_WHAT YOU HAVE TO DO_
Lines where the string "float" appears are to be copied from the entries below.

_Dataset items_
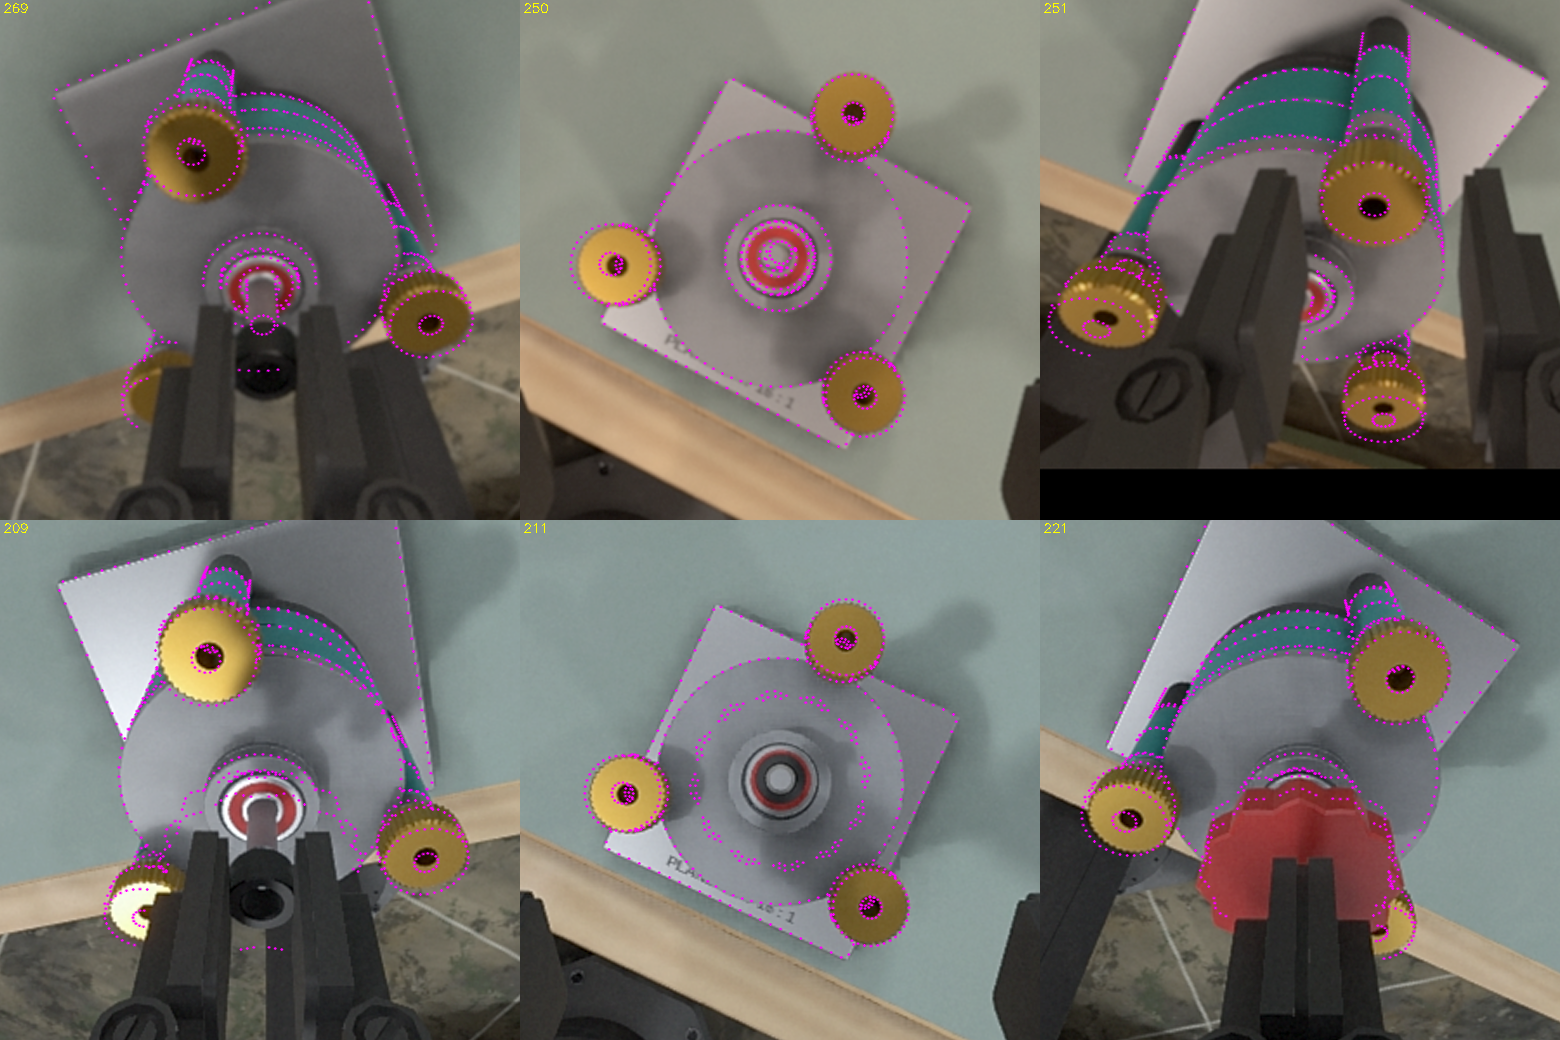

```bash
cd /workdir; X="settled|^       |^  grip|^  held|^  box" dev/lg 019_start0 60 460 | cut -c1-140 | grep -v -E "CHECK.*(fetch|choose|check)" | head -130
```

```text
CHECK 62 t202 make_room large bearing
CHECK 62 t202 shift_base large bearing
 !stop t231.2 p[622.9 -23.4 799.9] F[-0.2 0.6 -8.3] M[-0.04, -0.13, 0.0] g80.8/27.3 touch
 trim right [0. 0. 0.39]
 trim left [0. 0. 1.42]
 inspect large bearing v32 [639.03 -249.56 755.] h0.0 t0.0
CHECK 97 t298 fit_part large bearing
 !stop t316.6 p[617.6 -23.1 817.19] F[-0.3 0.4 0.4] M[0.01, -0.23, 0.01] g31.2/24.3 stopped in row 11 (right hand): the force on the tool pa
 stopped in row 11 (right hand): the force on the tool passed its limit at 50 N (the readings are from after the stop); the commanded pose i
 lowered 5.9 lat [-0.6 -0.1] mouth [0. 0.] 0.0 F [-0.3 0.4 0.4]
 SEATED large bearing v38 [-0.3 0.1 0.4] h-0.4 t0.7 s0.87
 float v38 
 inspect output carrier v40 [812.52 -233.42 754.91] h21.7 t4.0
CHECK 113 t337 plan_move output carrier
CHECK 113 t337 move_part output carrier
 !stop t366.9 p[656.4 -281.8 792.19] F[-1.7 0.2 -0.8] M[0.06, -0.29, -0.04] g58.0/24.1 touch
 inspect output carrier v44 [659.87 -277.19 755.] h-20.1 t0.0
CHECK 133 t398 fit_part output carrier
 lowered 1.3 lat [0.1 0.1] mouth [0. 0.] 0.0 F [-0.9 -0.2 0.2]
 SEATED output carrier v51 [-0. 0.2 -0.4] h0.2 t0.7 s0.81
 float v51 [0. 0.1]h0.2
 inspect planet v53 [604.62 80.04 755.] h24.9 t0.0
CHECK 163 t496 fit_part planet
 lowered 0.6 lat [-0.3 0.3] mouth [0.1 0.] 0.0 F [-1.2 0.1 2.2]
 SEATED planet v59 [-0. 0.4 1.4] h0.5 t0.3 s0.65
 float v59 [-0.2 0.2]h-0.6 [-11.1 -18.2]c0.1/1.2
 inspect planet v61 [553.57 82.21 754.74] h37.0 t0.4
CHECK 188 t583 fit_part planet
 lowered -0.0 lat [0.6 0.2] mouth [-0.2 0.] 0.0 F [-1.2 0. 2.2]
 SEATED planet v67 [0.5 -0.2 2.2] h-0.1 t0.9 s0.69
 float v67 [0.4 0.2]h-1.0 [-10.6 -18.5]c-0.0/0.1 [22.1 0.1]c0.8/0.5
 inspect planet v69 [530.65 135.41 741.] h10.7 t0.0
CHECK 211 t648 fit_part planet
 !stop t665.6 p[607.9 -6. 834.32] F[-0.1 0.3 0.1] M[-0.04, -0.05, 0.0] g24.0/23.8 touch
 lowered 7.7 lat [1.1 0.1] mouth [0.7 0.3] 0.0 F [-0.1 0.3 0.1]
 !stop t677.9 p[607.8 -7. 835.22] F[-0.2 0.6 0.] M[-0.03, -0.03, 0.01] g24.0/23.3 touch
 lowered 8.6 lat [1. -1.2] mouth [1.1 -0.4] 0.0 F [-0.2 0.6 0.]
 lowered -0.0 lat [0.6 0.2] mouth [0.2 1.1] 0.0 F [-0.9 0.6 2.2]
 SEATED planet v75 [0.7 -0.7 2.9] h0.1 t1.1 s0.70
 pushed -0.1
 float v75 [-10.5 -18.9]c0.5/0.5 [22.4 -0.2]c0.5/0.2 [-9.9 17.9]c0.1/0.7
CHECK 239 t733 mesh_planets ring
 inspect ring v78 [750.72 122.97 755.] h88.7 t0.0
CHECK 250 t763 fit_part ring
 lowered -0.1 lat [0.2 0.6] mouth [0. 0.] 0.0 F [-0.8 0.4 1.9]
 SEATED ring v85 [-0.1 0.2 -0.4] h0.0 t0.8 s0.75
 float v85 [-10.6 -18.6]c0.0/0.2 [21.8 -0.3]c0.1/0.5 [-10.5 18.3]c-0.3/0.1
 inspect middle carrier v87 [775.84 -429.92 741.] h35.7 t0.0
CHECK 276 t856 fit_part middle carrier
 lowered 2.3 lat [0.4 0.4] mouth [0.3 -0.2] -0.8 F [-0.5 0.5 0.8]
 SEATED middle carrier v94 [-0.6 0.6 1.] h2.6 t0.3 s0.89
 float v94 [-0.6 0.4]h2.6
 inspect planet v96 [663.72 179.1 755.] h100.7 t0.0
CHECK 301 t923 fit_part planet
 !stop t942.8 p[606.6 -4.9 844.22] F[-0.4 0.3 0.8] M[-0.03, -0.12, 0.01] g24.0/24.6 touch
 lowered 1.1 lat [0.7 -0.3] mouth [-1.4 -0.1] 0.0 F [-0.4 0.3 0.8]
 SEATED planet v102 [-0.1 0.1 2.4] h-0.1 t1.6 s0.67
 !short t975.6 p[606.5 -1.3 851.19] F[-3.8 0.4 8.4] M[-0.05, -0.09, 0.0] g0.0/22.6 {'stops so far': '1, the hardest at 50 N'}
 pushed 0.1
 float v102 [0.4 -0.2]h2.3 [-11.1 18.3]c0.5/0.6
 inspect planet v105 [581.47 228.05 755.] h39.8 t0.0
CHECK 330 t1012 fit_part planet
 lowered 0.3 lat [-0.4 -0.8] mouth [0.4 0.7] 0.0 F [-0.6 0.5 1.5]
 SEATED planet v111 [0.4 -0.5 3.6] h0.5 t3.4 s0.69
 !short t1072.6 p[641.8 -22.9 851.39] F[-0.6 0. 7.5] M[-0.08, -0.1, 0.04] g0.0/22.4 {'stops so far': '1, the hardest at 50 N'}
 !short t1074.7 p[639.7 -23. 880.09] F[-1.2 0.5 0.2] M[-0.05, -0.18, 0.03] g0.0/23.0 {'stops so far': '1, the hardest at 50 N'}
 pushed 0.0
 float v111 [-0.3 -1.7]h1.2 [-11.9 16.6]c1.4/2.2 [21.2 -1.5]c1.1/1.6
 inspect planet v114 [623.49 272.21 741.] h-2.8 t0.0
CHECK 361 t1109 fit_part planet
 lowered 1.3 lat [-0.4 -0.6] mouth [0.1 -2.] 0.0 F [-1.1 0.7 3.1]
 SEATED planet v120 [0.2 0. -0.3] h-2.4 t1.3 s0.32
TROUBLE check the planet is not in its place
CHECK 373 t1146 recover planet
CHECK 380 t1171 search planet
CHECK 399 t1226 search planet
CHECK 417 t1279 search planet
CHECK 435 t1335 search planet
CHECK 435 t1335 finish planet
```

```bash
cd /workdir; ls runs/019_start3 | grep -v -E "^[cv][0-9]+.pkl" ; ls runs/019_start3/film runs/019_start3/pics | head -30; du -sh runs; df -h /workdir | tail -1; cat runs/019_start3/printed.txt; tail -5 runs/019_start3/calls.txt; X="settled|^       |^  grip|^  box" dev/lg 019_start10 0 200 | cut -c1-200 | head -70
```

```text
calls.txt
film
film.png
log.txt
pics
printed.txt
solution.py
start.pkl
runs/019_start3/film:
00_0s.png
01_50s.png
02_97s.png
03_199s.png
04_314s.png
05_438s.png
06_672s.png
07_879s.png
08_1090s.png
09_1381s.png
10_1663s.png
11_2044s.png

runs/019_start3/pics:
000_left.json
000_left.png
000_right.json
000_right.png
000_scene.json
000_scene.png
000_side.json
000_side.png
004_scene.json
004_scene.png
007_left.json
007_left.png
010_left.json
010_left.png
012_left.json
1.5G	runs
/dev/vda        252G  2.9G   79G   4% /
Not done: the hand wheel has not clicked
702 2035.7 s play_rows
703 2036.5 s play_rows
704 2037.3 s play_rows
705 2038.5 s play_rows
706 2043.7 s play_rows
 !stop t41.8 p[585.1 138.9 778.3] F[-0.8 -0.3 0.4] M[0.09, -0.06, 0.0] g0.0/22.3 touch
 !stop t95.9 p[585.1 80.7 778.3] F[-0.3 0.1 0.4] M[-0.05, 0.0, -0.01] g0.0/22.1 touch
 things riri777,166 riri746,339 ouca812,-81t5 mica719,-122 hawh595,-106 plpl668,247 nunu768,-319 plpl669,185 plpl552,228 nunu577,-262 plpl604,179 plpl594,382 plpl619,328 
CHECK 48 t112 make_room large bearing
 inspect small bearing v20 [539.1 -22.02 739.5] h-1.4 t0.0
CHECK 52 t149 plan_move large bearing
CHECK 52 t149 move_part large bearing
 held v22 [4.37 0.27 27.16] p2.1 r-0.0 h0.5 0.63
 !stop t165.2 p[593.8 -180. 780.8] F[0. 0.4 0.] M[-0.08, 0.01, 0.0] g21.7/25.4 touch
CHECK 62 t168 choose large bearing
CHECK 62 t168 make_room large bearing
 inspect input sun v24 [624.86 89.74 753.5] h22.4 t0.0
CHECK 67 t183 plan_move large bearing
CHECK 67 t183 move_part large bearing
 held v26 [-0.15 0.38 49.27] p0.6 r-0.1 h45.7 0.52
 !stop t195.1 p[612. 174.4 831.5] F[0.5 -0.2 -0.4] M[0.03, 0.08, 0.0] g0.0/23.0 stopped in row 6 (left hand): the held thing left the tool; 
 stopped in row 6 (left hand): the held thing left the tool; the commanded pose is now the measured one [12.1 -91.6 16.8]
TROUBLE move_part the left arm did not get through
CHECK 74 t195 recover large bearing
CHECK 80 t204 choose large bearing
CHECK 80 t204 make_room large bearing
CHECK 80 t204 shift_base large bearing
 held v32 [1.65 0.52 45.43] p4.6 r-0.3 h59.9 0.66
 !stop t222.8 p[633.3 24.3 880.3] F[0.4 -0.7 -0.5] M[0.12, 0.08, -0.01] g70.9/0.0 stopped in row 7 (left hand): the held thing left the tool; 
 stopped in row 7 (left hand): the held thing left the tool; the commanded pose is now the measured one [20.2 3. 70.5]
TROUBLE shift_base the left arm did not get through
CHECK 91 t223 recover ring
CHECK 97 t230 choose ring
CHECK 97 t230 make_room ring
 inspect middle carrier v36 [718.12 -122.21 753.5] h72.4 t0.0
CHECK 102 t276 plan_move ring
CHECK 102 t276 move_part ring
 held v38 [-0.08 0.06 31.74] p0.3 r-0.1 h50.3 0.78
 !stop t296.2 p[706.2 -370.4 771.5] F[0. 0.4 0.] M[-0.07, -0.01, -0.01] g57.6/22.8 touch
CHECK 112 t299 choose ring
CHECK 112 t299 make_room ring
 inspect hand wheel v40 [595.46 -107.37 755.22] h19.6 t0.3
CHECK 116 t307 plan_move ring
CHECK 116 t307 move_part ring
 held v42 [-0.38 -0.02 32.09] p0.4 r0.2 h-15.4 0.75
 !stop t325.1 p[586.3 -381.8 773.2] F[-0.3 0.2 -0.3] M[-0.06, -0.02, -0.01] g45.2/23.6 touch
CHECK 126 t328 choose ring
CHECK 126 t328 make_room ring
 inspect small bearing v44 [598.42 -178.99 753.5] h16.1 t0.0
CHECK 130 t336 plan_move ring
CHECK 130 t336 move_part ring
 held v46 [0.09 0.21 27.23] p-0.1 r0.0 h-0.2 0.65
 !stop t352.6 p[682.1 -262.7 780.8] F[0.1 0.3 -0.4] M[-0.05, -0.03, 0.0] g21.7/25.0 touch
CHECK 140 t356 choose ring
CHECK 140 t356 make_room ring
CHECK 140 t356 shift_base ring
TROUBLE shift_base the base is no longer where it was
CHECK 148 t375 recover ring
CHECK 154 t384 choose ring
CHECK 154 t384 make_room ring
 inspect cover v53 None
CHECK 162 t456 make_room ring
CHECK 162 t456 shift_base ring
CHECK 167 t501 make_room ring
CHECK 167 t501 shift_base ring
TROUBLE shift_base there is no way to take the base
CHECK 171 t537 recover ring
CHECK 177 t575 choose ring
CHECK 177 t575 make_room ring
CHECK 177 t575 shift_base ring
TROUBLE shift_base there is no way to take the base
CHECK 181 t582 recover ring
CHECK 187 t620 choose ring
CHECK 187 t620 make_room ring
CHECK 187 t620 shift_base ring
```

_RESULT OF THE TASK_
 float v38 
 float v51 [0. 0.1]h0.2
 float v59 [-0.2 0.2]h-0.6 [-11.1 -18.2]c0.1/1.2
 float v67 [0.4 0.2]h-1.0 [-10.6 -18.5]c-0.0/0.1 [22.1 0.1]c0.8/0.5
 float v75 [-10.5 -18.9]c0.5/0.5 [22.4 -0.2]c0.5/0.2 [-9.9 17.9]c0.1/0.7
 float v85 [-10.6 -18.6]c0.0/0.2 [21.8 -0.3]c0.1/0.5 [-10.5 18.3]c-0.3/0.1
 float v94 [-0.6 0.4]h2.6
 float v102 [0.4 -0.2]h2.3 [-11.1 18.3]c0.5/0.6
 float v111 [-0.3 -1.7]h1.2 [-11.9 16.6]c1.4/2.2 [21.2 -1.5]c1.1/1.6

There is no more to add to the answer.